Big Data 1997
Another argument for the Ducks
From the archives
Dateline February 2016
I just came across this information on the interwebz. The past's vision of the future always looks awkward from the POV of the actual current future. These are all applications I could pretty much build single-handedly on Full360's Data Platform in AWS.
The Winter Corporation, a consulting firm that specializes in large-scale databases, data warehousing, and strategic information management, conducts a yearly survey of large corporations and then announces winners in a number of VLDB categories. In 1997, the largest database was Knight Ridder's DIALOG, a text database, with 7 terabytes (seven thousand gigabytes) of storage. Replications of databases present in redundant array of independent disks (RAID) systems and mirror sites were discounted in the survey.

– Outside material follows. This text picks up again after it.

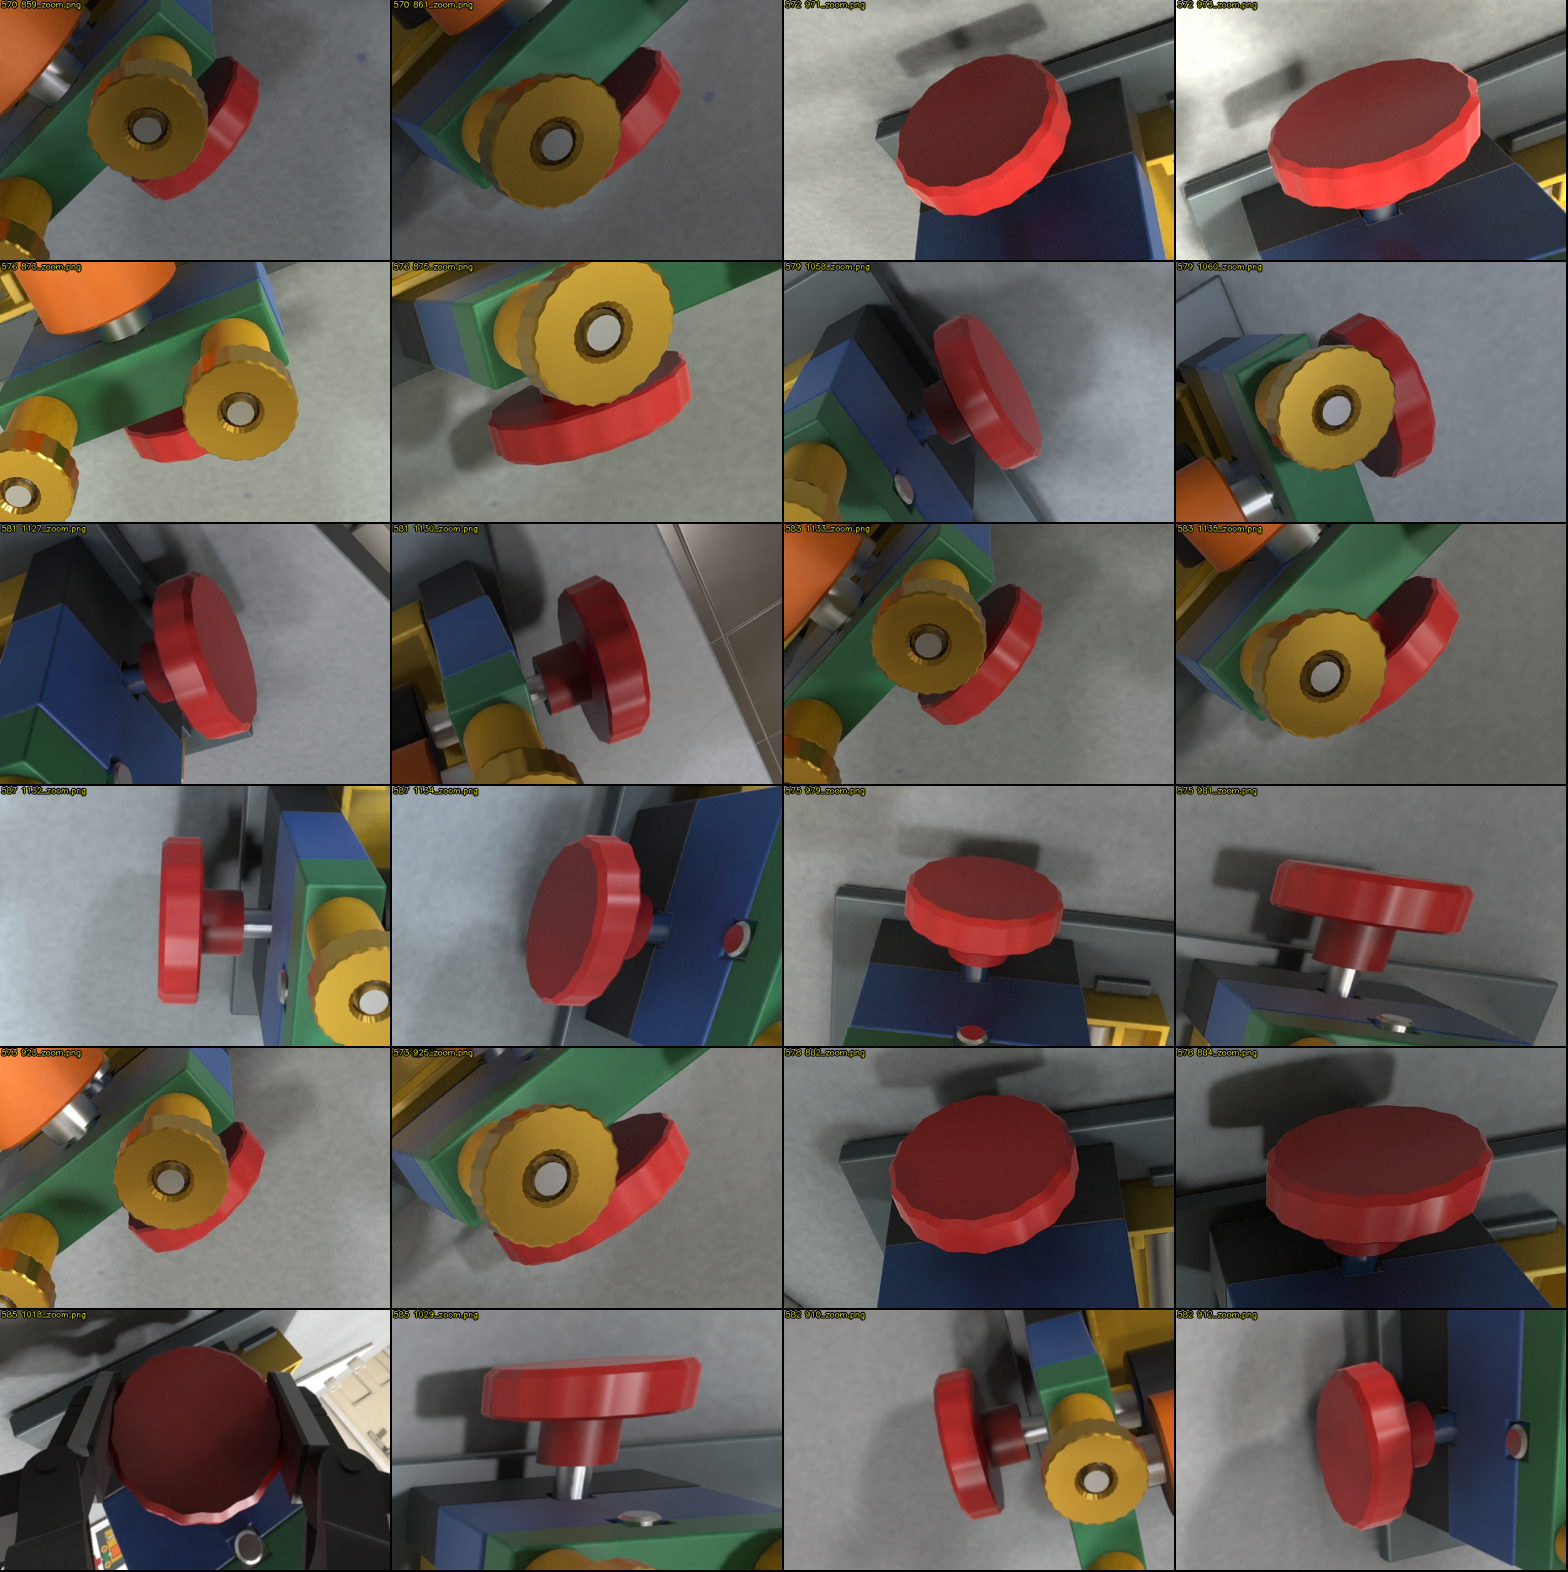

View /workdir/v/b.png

Our table summarizes their results for 1997:
I ran like hell away from raised floors and mainframe computers when I came out of college in the mid 80s, but they held dominance over UNIX systems for a dozen years after when it came to big data. I was always impressed with Britton Lee, which later became Teradata, but there was always a huge gap between the having of such data and the presentation of it to the minds that would make sense of it. Nothing is so foolish as Batman in his cave waiting for a printout from the Bat Computer, no matter how much the Boy Wonder assents. Caped data crusaders always get snagged in the real world when faced with Riddler and Jokers.
So I'm saying that it is the collaboration of minds with access to large data sets that make the big difference, not just data scientists sitting in their expensive hideouts plotting world domination. That's what's new and possible now that the cost of computing has come down and the ability to spread seven terabytes among hundreds or even thousands of analysts make for a new dynamic in decision making.
Dateline December 2024
Bigger isn’t always better. But the real question is about the marginal increase in infrastructure complexity and compute cost needed to process truly big data as it relates to the marginal improvement of the decisions possible with x amount of data. I know this intuitively, but I have yet to do the kind of sampling and PCA that proves my point.
Back in the days (2016) when I wrote this, our motto at Full 360 was Big, Wide, & Fast Data. Not just big data. You should have seen the look on my face when I imported a Stata file with 6300 columns (as variables) into DuckDB. Fast, we can take for granted.
I’m ready for the regime of rearchitecting oversized data. We shall see.